Ein Geschenk für eine besondere Freundin
Verfasst: Donnerstag 8. November 2007, 11:21
Schon seit vielen Wochen liefen die Vorbereitungen für Amelie, sie hatte die Ehre etwas ganz Besonderes zu fertigen, man könnte fast sagen, ein Meisterstück.
Sie durfte für ihre Freundin Munaya ein Brautkleid nähen.
Und dies sollte genau durchdacht und geplant sein.
Viele Tage saß sie vor ihren Pergamenten und skizzierte ein Kleid nach dem anderen, wohl dabei bedacht, nicht die Sitten und Gebräuche des Inselvolkes zu missachten.

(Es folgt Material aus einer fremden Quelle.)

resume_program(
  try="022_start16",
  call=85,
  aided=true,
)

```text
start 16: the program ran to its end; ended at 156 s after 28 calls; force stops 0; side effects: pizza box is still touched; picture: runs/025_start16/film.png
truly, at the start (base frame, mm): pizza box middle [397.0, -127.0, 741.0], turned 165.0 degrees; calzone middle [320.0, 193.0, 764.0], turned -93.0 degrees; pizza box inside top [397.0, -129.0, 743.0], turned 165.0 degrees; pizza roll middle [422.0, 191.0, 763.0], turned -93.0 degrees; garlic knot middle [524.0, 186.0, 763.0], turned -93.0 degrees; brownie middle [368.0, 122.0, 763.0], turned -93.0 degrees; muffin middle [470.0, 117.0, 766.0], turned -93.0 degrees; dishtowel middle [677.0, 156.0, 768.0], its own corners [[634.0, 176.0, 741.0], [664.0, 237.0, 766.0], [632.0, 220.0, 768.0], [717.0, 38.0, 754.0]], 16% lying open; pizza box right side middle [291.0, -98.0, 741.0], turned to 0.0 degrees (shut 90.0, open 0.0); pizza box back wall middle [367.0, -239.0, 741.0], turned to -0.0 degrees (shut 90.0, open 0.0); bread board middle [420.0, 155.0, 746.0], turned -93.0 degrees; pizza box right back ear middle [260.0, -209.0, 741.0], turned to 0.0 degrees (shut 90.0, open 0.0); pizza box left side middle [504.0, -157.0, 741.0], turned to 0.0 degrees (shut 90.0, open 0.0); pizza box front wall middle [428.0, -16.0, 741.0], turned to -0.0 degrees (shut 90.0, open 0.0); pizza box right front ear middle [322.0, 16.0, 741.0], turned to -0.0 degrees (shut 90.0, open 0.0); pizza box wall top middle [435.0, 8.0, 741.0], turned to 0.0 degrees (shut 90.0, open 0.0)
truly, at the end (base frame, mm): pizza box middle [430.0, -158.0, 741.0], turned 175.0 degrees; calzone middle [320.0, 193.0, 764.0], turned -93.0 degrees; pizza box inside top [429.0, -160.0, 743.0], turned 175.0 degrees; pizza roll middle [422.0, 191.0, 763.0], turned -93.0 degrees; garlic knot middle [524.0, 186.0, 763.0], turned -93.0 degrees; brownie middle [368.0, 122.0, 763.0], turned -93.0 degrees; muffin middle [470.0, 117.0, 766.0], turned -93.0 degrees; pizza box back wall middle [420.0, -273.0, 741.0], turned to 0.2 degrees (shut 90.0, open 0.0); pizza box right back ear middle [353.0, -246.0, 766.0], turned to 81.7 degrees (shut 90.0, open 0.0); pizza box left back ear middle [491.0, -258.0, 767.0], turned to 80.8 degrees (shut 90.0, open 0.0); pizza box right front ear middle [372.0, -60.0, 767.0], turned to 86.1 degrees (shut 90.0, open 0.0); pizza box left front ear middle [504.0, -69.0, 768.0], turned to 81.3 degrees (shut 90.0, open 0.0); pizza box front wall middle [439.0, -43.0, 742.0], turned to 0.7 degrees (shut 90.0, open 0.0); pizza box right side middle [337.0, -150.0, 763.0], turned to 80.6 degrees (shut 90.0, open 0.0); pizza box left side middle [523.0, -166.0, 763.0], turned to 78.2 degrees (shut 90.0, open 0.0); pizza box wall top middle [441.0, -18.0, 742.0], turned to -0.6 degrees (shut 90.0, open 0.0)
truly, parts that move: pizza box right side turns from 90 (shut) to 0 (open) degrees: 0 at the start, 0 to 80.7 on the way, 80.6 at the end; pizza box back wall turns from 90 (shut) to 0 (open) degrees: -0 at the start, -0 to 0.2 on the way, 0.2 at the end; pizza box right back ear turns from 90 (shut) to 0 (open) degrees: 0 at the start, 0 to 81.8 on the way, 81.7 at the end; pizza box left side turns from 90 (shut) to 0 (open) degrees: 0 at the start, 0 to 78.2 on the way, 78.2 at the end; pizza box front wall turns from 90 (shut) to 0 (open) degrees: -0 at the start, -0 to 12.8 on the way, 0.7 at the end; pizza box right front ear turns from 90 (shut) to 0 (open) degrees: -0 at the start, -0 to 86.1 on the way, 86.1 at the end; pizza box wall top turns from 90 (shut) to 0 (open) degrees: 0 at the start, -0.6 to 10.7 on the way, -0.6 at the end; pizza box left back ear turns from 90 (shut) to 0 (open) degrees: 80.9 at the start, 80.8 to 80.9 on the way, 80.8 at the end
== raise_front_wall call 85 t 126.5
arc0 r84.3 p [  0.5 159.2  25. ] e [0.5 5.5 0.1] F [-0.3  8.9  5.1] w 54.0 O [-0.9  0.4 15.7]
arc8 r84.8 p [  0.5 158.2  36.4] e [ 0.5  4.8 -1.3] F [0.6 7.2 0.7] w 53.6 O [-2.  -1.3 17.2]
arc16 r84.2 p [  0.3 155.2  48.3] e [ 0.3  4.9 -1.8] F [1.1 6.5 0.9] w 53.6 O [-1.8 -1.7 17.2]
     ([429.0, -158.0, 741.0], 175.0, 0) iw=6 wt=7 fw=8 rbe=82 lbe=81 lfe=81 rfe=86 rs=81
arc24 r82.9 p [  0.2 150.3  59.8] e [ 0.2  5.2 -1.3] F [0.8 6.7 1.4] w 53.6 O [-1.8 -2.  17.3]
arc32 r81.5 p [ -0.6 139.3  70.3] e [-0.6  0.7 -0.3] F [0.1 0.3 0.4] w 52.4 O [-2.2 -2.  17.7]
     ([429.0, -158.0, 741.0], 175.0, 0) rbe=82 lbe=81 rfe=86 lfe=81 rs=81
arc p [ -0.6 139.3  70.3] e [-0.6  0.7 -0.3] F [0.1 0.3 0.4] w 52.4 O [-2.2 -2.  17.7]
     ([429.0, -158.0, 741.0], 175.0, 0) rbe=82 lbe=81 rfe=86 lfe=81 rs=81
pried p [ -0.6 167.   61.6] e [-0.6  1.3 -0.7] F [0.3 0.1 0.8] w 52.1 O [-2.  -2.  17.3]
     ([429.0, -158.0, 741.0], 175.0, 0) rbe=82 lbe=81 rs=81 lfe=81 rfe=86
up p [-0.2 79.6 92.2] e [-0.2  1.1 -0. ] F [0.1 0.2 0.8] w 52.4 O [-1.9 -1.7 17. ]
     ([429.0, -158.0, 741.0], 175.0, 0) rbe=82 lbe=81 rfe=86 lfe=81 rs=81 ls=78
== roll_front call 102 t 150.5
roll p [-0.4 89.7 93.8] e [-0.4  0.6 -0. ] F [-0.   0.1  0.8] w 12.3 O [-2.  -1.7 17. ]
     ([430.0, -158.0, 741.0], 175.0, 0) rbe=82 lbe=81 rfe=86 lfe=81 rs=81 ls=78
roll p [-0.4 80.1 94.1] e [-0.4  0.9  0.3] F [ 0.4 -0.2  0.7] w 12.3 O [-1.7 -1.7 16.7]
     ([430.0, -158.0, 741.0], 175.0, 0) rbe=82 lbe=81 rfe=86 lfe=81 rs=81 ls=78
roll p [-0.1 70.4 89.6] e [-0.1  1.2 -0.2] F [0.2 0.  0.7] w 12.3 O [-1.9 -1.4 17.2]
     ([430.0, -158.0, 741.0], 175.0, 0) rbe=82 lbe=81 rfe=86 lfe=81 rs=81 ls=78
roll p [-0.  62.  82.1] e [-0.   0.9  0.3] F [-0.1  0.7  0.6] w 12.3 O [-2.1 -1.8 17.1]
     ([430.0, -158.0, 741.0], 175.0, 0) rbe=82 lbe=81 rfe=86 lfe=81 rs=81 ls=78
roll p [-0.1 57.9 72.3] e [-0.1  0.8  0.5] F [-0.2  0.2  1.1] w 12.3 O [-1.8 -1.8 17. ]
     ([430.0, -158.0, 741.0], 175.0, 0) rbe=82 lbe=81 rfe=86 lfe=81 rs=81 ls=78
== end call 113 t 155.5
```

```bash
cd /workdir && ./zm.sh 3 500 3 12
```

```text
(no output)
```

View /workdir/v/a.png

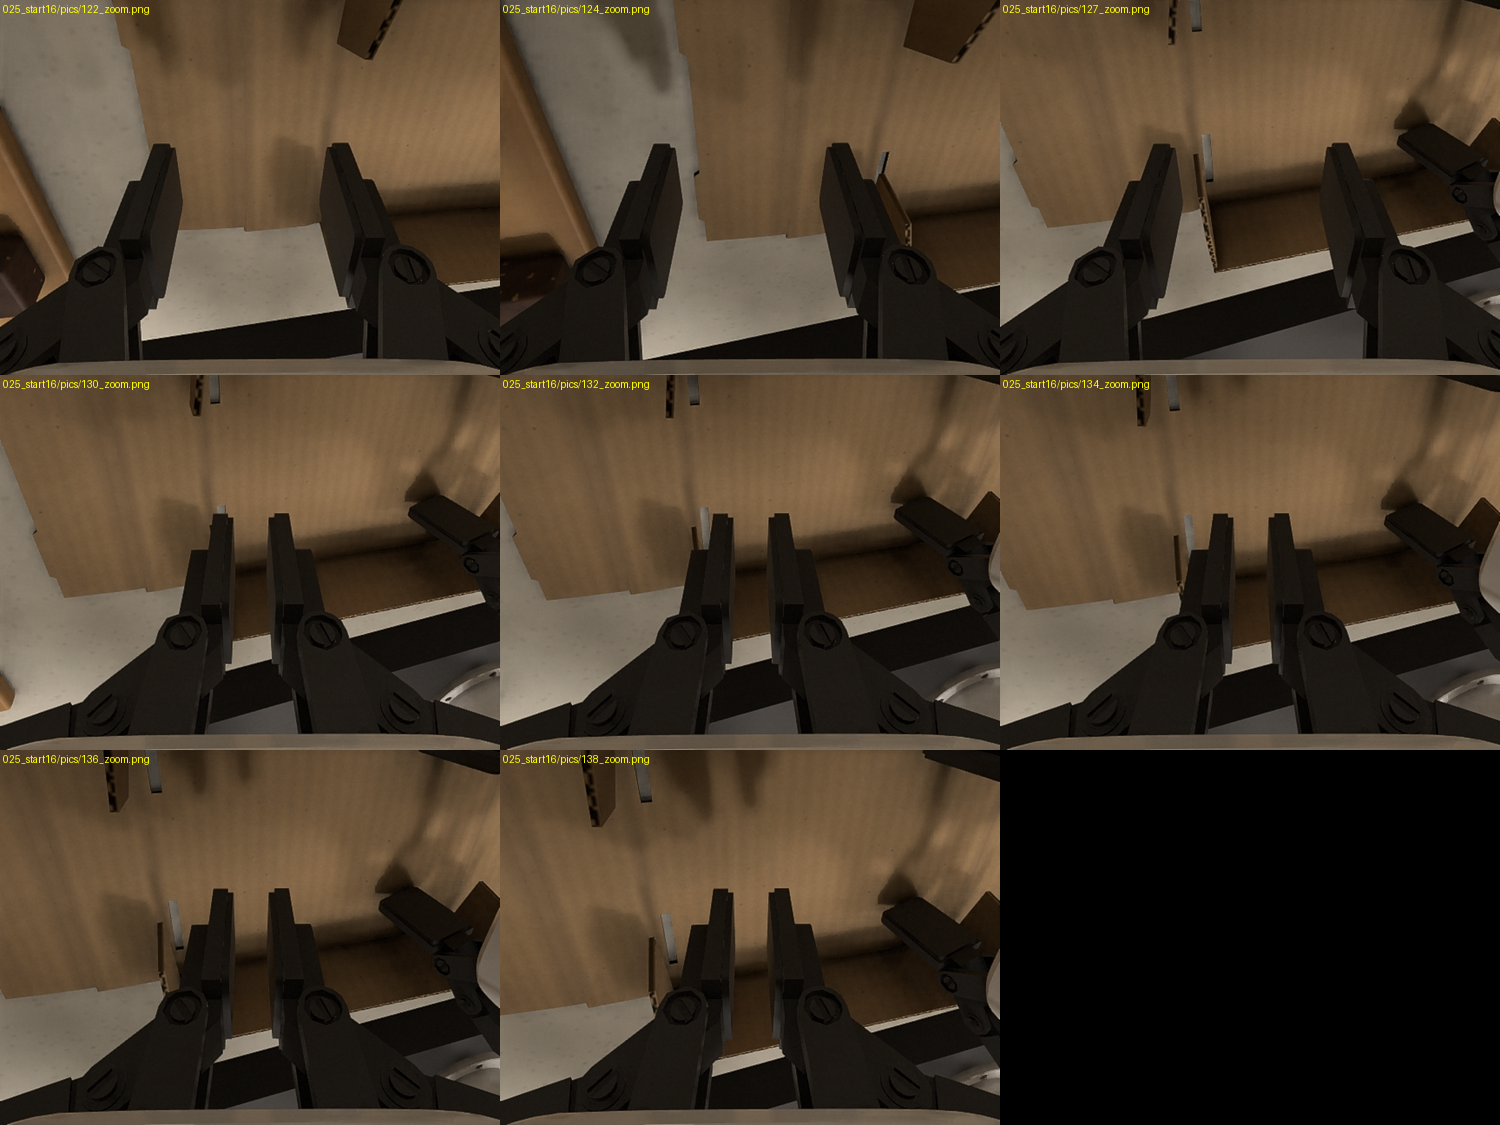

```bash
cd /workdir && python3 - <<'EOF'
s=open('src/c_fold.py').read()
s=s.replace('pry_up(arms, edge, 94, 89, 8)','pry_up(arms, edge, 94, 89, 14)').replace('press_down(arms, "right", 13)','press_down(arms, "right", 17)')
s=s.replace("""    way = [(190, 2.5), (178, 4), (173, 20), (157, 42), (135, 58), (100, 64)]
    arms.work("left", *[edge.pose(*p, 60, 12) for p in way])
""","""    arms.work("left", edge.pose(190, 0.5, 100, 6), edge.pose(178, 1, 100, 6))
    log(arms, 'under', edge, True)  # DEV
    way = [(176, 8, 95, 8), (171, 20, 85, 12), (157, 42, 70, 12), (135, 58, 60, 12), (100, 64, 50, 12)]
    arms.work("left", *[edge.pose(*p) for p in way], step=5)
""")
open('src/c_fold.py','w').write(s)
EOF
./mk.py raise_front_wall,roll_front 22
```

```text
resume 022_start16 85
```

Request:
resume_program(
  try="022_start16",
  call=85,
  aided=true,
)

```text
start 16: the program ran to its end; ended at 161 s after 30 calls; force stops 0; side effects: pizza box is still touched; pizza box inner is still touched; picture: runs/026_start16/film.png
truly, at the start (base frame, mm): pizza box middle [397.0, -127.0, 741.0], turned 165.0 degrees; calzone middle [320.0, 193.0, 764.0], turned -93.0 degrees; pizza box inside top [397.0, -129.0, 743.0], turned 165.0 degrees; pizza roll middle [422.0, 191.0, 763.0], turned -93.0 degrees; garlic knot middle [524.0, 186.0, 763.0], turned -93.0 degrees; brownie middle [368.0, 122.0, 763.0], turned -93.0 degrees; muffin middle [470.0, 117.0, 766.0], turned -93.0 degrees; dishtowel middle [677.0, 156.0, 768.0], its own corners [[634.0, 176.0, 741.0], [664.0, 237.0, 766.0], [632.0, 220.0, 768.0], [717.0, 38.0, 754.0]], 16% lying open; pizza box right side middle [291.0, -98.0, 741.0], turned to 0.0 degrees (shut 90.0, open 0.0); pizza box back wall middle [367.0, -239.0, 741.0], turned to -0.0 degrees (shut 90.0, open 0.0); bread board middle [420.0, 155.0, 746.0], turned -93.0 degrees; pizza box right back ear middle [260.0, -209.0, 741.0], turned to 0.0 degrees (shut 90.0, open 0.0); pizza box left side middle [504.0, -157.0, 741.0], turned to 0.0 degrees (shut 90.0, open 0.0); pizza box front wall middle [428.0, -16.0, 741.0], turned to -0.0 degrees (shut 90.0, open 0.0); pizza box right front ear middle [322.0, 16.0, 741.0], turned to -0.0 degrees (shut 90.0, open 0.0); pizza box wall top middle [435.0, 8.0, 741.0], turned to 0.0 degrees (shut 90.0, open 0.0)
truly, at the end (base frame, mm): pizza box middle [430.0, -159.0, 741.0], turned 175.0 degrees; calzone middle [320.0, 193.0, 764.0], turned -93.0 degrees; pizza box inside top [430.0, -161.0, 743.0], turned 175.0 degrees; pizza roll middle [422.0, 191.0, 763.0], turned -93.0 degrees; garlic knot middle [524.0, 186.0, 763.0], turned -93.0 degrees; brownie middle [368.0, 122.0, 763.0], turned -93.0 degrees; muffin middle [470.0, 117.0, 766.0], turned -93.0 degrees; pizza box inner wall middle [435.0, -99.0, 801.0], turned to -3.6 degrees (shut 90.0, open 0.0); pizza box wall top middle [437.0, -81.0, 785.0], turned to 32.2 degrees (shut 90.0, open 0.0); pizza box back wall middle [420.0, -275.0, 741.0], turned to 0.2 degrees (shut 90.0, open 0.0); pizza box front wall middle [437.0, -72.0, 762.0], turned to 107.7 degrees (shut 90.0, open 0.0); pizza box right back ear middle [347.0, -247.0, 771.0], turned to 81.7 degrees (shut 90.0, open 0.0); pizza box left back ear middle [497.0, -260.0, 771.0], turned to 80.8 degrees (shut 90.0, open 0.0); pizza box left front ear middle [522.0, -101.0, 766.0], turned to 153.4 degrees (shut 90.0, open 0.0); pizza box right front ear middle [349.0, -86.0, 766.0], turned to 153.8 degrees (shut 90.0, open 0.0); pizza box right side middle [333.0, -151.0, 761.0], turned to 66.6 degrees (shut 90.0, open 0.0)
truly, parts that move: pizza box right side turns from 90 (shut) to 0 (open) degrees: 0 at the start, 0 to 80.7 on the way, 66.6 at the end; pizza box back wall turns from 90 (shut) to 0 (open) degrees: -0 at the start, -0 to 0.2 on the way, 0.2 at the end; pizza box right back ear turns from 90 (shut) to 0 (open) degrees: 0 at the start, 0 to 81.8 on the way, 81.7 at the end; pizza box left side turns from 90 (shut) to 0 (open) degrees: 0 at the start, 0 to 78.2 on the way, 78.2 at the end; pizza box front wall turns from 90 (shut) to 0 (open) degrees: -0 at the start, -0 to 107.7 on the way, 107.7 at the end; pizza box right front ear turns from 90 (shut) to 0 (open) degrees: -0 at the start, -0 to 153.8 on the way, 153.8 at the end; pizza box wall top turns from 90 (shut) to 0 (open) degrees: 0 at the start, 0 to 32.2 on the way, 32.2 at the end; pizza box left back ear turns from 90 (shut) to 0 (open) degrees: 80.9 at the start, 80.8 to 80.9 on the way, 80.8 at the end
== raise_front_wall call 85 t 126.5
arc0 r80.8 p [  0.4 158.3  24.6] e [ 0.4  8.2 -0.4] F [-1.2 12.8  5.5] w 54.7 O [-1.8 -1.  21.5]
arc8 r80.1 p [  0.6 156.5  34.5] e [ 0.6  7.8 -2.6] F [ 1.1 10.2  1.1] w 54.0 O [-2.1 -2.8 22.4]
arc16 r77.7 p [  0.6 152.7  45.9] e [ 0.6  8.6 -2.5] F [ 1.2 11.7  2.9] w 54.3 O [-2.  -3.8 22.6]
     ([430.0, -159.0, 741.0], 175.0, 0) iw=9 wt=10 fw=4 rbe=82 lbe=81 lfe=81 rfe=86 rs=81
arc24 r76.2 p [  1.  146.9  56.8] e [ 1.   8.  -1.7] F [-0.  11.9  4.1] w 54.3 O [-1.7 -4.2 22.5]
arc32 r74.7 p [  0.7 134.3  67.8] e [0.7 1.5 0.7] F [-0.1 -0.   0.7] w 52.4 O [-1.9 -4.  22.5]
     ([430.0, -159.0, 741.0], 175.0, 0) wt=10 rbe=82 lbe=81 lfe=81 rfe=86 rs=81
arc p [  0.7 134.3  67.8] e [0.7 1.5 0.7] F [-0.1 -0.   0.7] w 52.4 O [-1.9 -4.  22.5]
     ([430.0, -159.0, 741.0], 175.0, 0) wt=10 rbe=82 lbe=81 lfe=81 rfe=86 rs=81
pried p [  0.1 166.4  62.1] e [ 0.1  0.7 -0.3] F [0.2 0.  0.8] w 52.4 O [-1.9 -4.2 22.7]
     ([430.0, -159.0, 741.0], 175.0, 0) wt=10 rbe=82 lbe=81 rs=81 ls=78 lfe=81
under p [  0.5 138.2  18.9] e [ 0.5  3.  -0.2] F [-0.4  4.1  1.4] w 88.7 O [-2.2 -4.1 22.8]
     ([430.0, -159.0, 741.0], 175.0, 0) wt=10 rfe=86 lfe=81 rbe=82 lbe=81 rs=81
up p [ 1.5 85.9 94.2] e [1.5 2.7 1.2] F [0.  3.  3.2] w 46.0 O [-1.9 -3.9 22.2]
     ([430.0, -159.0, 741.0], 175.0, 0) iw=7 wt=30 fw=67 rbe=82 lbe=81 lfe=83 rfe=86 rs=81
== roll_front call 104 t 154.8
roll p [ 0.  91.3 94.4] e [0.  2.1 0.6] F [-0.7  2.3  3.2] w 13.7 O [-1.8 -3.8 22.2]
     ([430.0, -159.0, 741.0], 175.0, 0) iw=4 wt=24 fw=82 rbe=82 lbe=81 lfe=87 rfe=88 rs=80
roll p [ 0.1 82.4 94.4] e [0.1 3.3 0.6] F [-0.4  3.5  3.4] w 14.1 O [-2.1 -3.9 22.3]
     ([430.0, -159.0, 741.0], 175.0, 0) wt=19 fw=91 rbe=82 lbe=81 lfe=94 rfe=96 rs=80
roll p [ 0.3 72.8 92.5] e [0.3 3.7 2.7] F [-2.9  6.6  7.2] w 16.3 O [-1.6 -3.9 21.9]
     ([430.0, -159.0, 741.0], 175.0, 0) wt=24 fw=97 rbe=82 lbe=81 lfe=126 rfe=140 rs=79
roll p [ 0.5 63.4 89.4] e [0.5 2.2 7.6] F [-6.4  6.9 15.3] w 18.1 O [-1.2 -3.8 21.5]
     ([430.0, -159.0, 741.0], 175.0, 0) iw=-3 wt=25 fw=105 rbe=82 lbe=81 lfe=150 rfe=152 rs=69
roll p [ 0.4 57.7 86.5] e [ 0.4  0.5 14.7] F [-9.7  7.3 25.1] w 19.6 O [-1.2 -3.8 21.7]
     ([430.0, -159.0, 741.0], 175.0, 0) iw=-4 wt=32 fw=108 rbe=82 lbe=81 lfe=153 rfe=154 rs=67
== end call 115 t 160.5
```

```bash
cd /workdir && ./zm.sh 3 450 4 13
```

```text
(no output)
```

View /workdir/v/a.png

Prüfend legte sie nun alle Skizzen auf den Boden des Zunfthauses und sortierte eines nach dem anderen aus.
Endlich….die drei Schönsten wollte sie Munaya zur Auswahl überlassen, die Stoffwahl jedoch sollte eine Überraschung werden.
So packte sie ihre Entwürfe ein, begab sich aufs Schiff und reiste nach Menek’Ur.
Lange saßen die beiden zusammen, überlegten, tüftelten und endlich hatten sie ihn….
den aller, allerschönsten Entwurf für ein Brautkleid.
Schnell verabschiedete sich Amelie von ihrer Freundin und begab sich sogleich zu den berühmten Seidenhändlern Menek’Urs.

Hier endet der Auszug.